A Disease Called Poverty: The Sickness Dismantling Global Health Equity
Updated: Aug 12
Leigh Foran, Staples High School, Westport, Connecticut, USA
HIV/AIDS, tuberculosis (TB), and malaria are considered the “big three” infectious diseases in global health. These illnesses alone account for nearly 3 million deaths every year, ravaging communities and countries around the world (National Center for Biotechnology Information, 2021). While this number alone is staggering, it is even more notable to observe exactly who is getting sick from these diseases. 95% of all AIDS victims, 98% of the world’s TB cases, and over 90% of the deaths from Malaria occurred in developing countries (National Center for Biotechnology Information, 2021).
These statistics display the tragic truth: the connection between poverty and sickness continues to plague the world like a rampant infection. If the fight for equitable global health is to succeed, this devastating correlation must be addressed.
Economic prosperity and wealth provide individuals with an environment that is conducive to health and safety. Because of this, studies consistently show that higher incomes correlate to better health outcomes. Those living in low-income neighborhoods have limited access to healthy foods, shelter, safe housing, clean air and water, and utilities, increasing their likelihood of experiencing health issues (American Academy of Family Physicians, 2021).
One of the ways poverty poisons health equity is by cultivating unequal educational opportunities.
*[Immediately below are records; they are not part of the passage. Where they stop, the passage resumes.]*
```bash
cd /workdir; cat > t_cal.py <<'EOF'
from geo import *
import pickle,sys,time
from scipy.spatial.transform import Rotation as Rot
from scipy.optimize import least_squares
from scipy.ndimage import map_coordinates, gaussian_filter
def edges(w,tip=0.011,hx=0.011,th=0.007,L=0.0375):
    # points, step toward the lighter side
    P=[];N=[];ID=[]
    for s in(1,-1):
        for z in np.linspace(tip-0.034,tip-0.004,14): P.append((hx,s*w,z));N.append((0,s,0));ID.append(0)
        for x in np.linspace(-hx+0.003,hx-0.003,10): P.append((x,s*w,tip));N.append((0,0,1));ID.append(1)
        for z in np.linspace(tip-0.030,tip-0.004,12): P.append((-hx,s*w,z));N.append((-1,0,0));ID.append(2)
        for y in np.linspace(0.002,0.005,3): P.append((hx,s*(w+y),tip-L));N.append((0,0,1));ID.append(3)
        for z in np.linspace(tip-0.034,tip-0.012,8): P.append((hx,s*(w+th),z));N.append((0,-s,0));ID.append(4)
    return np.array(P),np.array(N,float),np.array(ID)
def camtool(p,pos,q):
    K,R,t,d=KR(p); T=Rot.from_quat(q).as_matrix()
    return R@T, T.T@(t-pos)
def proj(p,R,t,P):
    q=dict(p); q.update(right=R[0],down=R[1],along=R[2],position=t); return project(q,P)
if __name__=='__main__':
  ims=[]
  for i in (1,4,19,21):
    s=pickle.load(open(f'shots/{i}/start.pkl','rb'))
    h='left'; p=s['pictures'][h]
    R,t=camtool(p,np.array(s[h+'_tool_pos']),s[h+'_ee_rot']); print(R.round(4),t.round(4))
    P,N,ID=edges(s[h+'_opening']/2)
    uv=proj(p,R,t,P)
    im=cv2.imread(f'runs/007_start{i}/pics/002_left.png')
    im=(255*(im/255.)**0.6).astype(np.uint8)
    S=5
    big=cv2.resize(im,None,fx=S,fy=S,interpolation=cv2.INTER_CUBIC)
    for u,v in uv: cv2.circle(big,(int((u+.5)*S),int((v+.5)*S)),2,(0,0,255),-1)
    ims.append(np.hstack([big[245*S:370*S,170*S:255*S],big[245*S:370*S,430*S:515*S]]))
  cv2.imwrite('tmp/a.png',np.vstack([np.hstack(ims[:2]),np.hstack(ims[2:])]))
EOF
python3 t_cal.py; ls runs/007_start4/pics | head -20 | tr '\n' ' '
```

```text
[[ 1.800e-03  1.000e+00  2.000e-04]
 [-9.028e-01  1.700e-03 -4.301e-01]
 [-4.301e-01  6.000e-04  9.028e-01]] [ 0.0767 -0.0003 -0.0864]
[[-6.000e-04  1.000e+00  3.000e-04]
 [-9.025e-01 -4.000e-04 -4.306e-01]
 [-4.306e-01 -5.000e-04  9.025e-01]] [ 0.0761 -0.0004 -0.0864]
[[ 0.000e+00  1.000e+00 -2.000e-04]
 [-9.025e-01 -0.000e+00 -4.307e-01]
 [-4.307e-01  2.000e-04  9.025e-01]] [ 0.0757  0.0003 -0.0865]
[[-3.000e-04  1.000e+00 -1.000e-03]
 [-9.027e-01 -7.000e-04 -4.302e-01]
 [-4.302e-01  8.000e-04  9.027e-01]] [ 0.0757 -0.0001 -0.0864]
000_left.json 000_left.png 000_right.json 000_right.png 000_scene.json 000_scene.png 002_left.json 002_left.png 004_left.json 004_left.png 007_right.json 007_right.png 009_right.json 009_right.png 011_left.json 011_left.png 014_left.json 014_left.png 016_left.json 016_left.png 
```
Children from low-income families lack access to quality schools and academic experiences, which can negatively impact their health in the future (ChildFund, 2021). For instance, the children of women with no education are 40% less likely to survive than the children of women with 5 years or more of primary school enrollment (Murray, 2006). Education plays a large role in overall health, but poverty decreases the chances of accessing this education in the first place.
The link between cortisol levels and low incomes makes the connection between poverty and sickness increasingly clear. Elevated quantities of this stress hormone can heighten the risk of memory and concentration impairment, heart disease, anxiety, and depression (Mayo Clinic, 2019). Researchers from Dartmouth College studied poor farmers in the Kianaga district of Kenya alongside non-farmers living in the surrounding urban areas. They found that negative events, such as extreme weather concerns, increased the farmers’ cortisol at a greater margin than non-farmers in the city. This revealed that people living in poverty are at a higher risk of increased stress and are more likely to experience negative health effects (Haushofer et al., 2012). Living in poverty brings additional stressors regarding finance, safety, and livelihood, which can all increase levels of cortisol (American Academy of Family Physicians, 2021). Consequently, another symptom rooted in the inequitable connection between sickness and poverty becomes clear: low-income individuals have increased risk of contracting serious medical disorders as a biological result of the stress they experience.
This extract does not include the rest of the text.